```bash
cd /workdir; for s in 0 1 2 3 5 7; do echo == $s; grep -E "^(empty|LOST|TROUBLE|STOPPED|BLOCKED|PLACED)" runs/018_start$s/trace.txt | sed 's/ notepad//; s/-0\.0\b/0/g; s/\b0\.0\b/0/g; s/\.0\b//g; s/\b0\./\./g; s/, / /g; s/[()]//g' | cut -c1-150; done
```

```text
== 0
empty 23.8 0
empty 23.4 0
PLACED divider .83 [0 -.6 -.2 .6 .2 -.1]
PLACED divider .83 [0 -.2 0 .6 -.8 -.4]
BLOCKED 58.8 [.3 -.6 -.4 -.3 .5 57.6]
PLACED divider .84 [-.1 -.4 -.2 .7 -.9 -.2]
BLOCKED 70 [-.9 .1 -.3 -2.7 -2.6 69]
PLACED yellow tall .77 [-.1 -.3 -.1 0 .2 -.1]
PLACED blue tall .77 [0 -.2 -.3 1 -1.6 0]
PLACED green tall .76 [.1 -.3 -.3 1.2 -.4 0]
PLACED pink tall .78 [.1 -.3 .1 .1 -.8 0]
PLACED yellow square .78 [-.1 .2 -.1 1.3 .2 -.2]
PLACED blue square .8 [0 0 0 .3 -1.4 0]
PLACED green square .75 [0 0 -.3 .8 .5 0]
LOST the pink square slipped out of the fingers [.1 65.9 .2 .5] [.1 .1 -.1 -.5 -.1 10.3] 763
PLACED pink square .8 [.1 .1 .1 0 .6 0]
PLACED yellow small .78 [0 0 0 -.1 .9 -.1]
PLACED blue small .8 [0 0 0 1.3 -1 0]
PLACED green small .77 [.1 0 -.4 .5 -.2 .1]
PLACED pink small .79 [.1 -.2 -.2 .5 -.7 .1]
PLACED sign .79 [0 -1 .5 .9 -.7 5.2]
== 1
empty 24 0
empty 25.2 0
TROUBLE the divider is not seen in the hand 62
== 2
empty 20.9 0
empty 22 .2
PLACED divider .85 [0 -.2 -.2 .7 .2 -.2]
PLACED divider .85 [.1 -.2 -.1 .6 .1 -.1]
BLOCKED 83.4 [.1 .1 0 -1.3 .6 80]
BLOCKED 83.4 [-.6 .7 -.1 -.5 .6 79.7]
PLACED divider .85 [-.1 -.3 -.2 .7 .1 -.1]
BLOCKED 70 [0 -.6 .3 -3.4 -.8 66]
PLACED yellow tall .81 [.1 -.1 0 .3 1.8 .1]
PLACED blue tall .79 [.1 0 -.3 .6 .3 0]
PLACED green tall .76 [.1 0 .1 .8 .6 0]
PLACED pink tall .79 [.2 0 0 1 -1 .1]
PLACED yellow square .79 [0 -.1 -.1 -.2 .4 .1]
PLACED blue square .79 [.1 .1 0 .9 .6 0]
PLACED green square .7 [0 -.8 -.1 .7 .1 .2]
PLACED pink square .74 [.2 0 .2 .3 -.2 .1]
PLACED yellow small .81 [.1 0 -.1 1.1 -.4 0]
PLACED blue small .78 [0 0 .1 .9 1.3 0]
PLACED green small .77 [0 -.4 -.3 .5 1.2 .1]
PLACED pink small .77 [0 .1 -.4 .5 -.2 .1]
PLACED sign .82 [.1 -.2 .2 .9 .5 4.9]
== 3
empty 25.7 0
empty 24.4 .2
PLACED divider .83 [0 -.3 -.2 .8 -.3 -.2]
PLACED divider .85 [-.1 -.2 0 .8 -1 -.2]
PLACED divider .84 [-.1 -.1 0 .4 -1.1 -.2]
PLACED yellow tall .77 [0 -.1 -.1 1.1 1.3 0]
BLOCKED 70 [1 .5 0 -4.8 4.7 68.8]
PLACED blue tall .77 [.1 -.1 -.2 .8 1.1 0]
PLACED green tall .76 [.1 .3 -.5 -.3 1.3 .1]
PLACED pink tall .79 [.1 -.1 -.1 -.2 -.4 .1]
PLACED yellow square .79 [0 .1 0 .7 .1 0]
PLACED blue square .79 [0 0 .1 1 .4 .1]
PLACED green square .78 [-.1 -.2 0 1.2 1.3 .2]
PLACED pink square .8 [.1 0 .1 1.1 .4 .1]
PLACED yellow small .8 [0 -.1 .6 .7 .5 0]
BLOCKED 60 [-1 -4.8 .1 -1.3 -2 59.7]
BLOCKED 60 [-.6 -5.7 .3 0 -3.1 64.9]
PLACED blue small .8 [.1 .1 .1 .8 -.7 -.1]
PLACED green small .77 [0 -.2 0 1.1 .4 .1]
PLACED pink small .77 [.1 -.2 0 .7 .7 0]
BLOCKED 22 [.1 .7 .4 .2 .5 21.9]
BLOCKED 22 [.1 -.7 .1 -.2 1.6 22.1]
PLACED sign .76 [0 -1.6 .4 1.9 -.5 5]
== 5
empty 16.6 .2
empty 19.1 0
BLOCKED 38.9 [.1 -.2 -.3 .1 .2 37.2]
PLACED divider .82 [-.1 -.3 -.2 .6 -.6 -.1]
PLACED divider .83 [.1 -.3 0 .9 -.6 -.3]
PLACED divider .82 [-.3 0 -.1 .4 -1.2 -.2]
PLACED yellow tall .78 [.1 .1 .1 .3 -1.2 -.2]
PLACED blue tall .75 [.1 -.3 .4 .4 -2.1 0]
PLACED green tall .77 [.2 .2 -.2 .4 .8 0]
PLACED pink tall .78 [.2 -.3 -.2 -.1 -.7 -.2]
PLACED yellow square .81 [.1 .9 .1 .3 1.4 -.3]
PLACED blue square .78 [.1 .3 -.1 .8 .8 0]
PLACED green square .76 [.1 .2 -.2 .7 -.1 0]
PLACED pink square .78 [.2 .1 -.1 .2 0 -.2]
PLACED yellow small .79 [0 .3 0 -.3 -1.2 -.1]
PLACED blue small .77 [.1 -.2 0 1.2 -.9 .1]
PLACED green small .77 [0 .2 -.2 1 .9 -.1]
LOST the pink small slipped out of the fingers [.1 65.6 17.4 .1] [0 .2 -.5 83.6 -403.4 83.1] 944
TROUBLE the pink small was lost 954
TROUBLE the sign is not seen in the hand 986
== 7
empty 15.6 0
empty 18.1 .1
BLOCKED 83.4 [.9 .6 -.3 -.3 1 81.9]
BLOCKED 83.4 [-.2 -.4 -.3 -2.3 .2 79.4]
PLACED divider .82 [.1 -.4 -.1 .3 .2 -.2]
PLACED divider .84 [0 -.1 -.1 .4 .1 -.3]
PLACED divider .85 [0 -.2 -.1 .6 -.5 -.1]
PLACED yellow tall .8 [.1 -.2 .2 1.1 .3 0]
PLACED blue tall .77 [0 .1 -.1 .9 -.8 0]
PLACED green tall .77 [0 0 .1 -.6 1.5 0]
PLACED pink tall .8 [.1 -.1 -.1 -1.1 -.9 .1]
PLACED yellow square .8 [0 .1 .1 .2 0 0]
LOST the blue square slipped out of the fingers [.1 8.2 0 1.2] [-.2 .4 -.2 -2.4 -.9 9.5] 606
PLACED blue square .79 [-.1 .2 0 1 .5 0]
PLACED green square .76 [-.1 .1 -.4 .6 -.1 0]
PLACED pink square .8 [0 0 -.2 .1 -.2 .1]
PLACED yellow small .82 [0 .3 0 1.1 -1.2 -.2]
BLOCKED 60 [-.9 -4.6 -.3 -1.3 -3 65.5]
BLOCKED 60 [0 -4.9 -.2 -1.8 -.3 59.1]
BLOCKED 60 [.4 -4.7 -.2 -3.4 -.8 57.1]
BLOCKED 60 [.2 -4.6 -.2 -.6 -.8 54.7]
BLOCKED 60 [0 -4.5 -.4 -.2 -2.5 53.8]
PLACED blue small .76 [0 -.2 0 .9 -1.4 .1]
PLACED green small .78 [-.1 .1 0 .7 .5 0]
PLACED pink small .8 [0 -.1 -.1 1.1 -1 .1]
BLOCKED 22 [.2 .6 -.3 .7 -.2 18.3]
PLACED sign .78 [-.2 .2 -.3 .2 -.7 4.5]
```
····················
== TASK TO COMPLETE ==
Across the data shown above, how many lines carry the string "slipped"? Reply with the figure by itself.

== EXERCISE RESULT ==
3